Rien qu’au petit Français, combien dois-tu ? Je sais tout, je sais tout.
– Mais,
chère tante... commença le général tout confus. Mais... je suis étonné... Il me
semble que je n’ai pas de contrôle à subir... et d’ailleurs mes dépenses ne
dépassent pas mes moyens.
– Vraiment ?
Mais tu as volé jusqu’à tes enfants, toi, leur tuteur !
– Après de
telles paroles... commença le général indigné, je ne sais vraiment plus...
– En effet,
tu ne dois guère savoir que dire. Tu ne quittes pas la roulette, n’est-ce pas ?
On t’a mis à sec ?
Le général était
si ému que la respiration allait lui manquer.
– À la
roulette ! moi ! avec mon grade ! Moi ! Mais vous êtes sans
doute encore malade, ma tante. Revenez donc à vous !
– Comédie !
comédie ! Je suis sûre qu’on ne peut pas t’arracher de la roulette. Je
veux voir, moi aussi, ce que c’est que cette roulette, et dès aujourd’hui.

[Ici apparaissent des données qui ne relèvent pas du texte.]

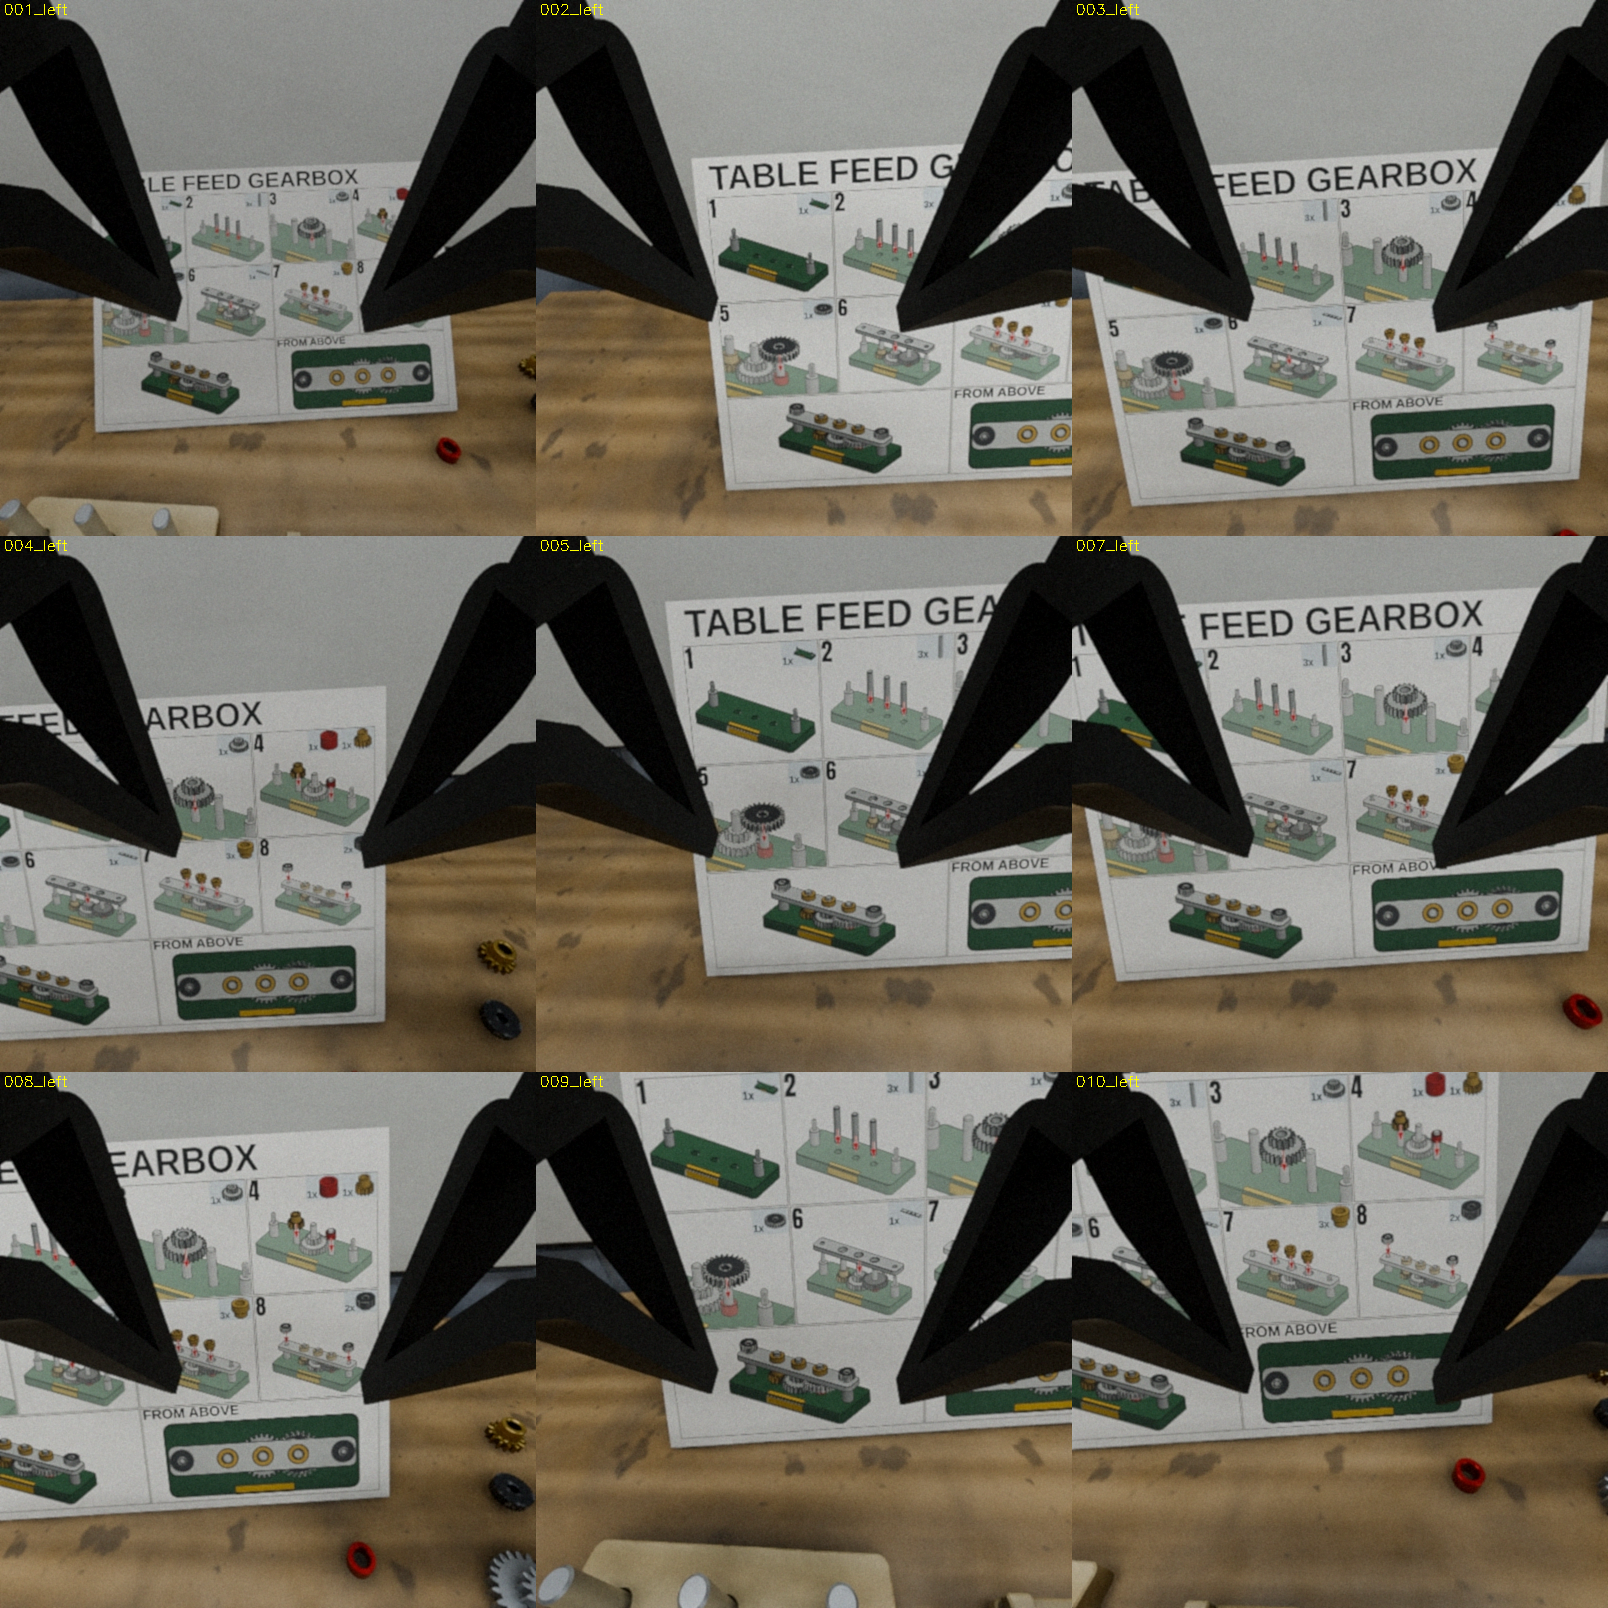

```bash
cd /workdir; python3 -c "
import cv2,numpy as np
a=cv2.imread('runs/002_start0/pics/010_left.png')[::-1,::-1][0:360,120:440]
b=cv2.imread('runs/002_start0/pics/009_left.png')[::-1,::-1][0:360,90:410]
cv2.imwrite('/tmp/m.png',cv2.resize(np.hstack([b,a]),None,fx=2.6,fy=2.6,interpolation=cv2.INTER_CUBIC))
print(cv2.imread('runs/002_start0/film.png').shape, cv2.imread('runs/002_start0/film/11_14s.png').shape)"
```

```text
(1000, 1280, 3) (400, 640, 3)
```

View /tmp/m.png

Voyons, Praskovia, raconte-moi ce qu’il y a à voir, et toi aussi, Alexis
Ivanovitch. Et toi, Potapitch, note bien tous les endroits où il faut aller.
– Il y a,
tout près d’ici, les ruines d’un château, répondit Paulina, puis il y a le
Schlagenberg.
– Qu’est-ce
que c’est, ce Schlagenberg ? Une forêt ?
– Non, une
montagne.
À ce moment,
Fédossia vint présenter à la babouschka les enfants du général.
– Oh !
pas d’embrassades ! Tous les enfants ont la morve au nez ! Et toi,
Fédossia, que deviens-tu ?
– Mais je
suis très heureuse ici, ma petite mère Antonida Vassilievna, répondit Fédossia.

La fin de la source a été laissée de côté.